Breaking Ground: Gifts from Katie and Drew Gibson

  • A photograph of 4 wavy clear glass bowls that have edges tipped with pink. They are nested within each other and resemble a flower.

    Dale Chihuly
    Pink and White Seaform set with Pink Lip Wrap, 1982
    Blown glass
    14 × 17 × 6½ inches

  • A painting of a circular open stadium. There are 6 large lights and a green scoreboard on the edge. At the center is a green field surrounded by 3–4 layers of spectator seating. Around the stadium are city streets and freeways packed with cars.

    Chester Arnold
    Colosseum, 1998
    66 × 80 inches

     

  • Don Nice

    Predella, 1983

    Watercolor on paper 

    31 × 59 ½ inches

    Gift of Katie and Drew Gibson 

    Photo: Douglas Sandberg

    Katie and Drew Gibson, longtime supporters of SJMA, believe that culture is a big part of what makes a city important and meaningful. From the very early days of the Museum, when it occupied the old library, they dreamed of an art museum with a collection of national prominence and gutsy distinction. The Gibsons have helped the Museum realize its ambitions for some thirty years. A developer of commercial properties in San Jose, Drew was a driving force, alongside Averill Mix, in the capital campaign and the construction of the Museum’s impressive new wing in 1991. He and Katie made a gift to name the Gibson Family Gallery and, to date, have generously donated seventy-five works of art from their extraordinary private collection to SJMA, including visitor favorites such as Mildred Howard’s monumental Abode: Sanctuary for the Familia(r) (1994), known affectionately as “the bottle house.”

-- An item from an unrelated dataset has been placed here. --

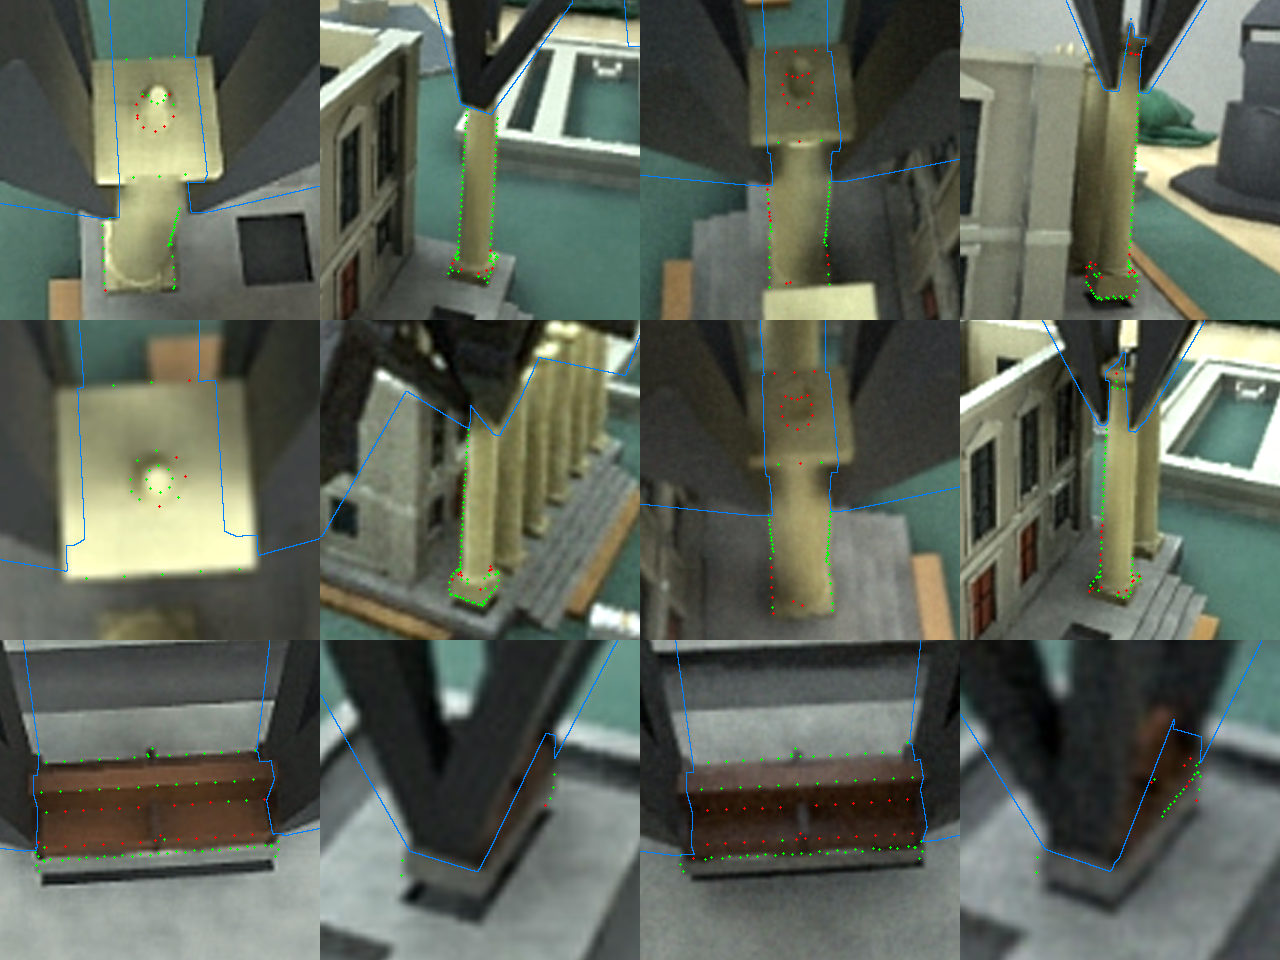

    This exhibition celebrates the Gibson’s legacy and their belief in sharing with the public the exhilarating experience that artworks bring. Highlights include works by California artists Robert Arneson, Nathan Oliveira, Raymond Saunders, and Richard Shaw, among others. Also on view will be a powerful sculpture by New Orleans artist Willie Birch, made in response to the harrowing 1992 “Rodney King” riots in Los Angeles; Maria Porges’s The virtues and vices of history, from the series “History Lessons” (1998); Mineko Grimmer’s Mahogany Music Box (n.d.); and the comical and subversive work of Donald Roller Wilson. In 2014, the Museum will present a separate exhibition of the Gibson’s gift of over thirty photographs by David Levinthal, an exemplary archive assembled with the artist that rivals the holdings of his work at the Metropolitan Museum of Art, New York, and the Los Angeles County Museum of Art.

    The Gibsons built their collection adventurously and independently, with a deep passion for art and a belief in supporting the work of living artists. These artworks were part of their daily lives and daily pleasures—and will now be enjoyed by Museum visitors for years to come.